O movimento refletiu um processo de desalavancagem que teve início nos metais preciosos ao final da semana passada e, em pouco tempo, se propagou para outras classes de ativos.
Nesse contexto, ouro e prata recuaram dos níveis historicamente elevados em que estavam, enquanto petróleo e cobre também registraram quedas expressivas, reforçando a leitura de um ajuste sincronizado de preços.

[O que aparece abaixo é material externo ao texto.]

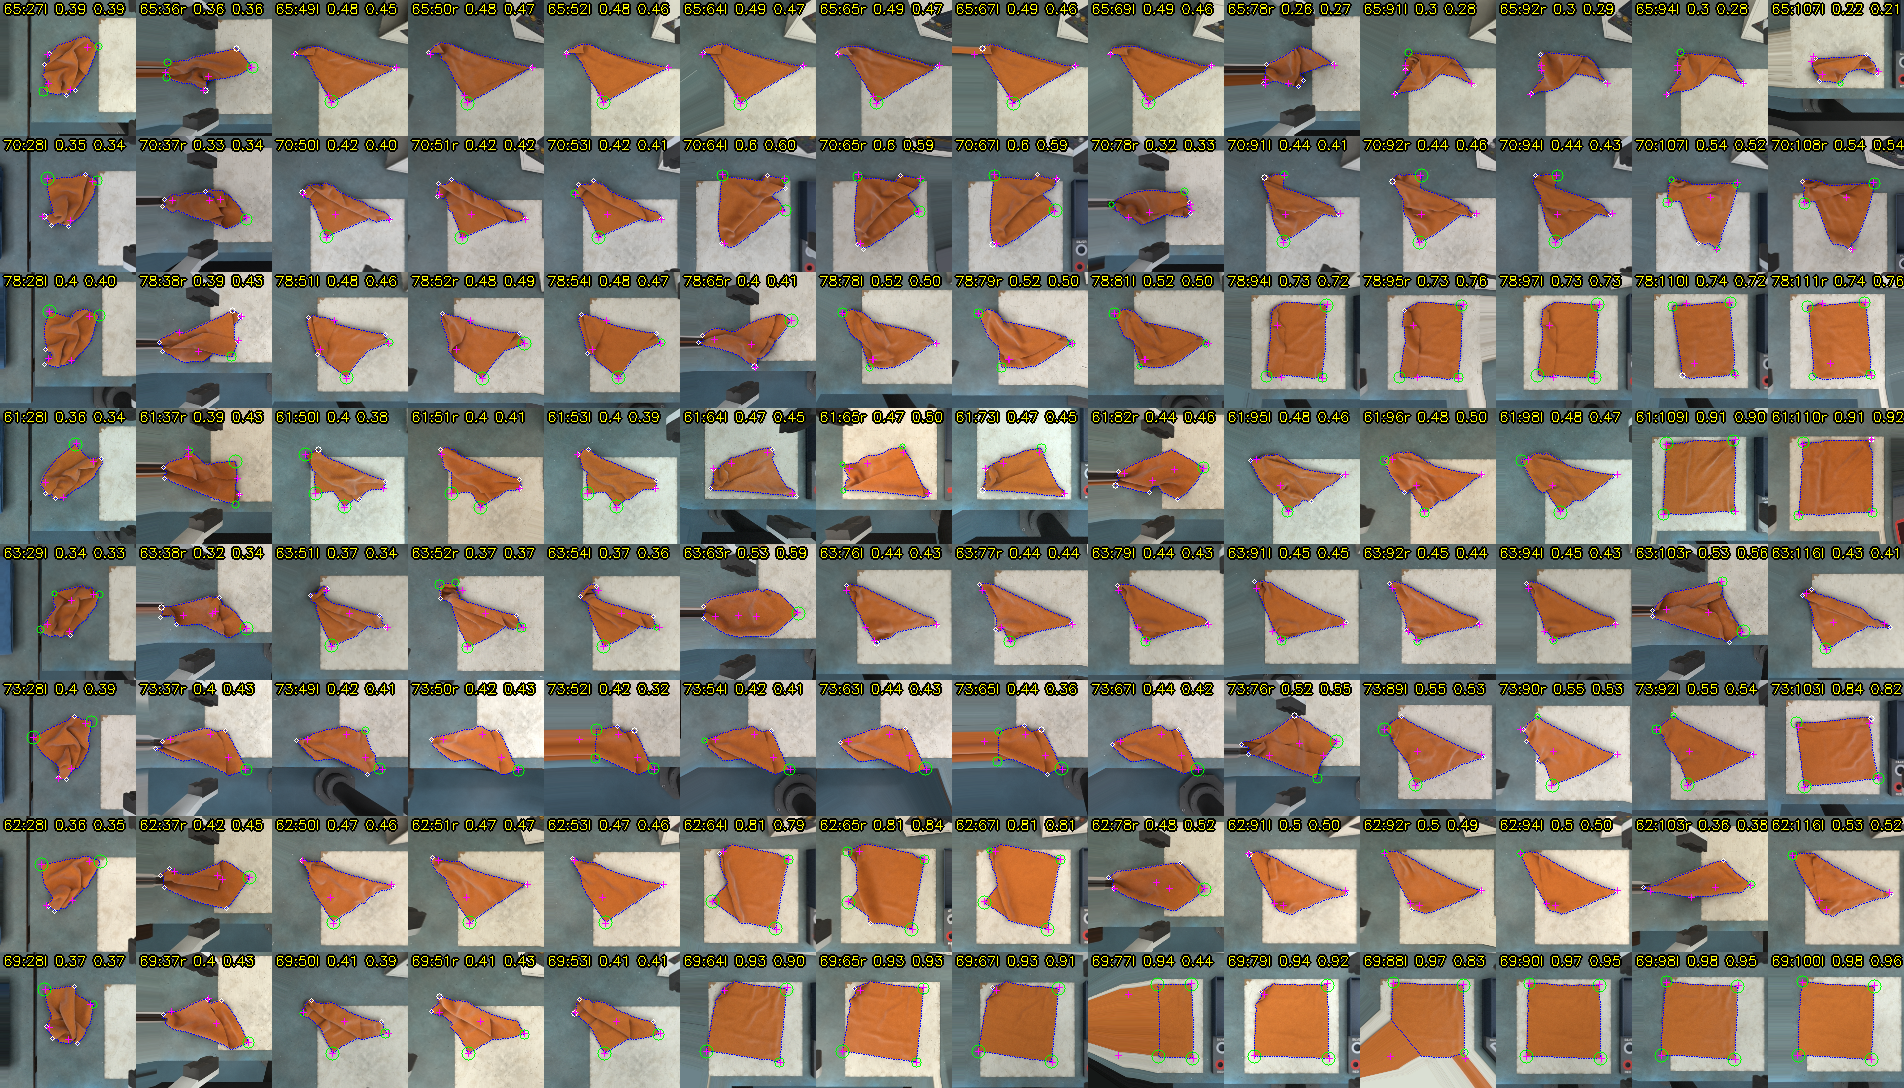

Por alguns momentos, esse cenário chegou a desorganizar, ao menos no curto prazo, a lógica tradicional dos chamados ativos defensivos. Após um rali bastante intenso, especialmente nos metais preciosos, a dinâmica passou a ser dominada por excesso de fluxo e alavancagem — combinação que, como costuma ocorrer, resultou em uma correção rápida e contundente.
Em poucos pregões, observamos movimentos relevantes, amplificados pela realização de lucros, por uma leitura mais hawkish da política monetária, pelo fortalecimento do dólar e por vendas forçadas.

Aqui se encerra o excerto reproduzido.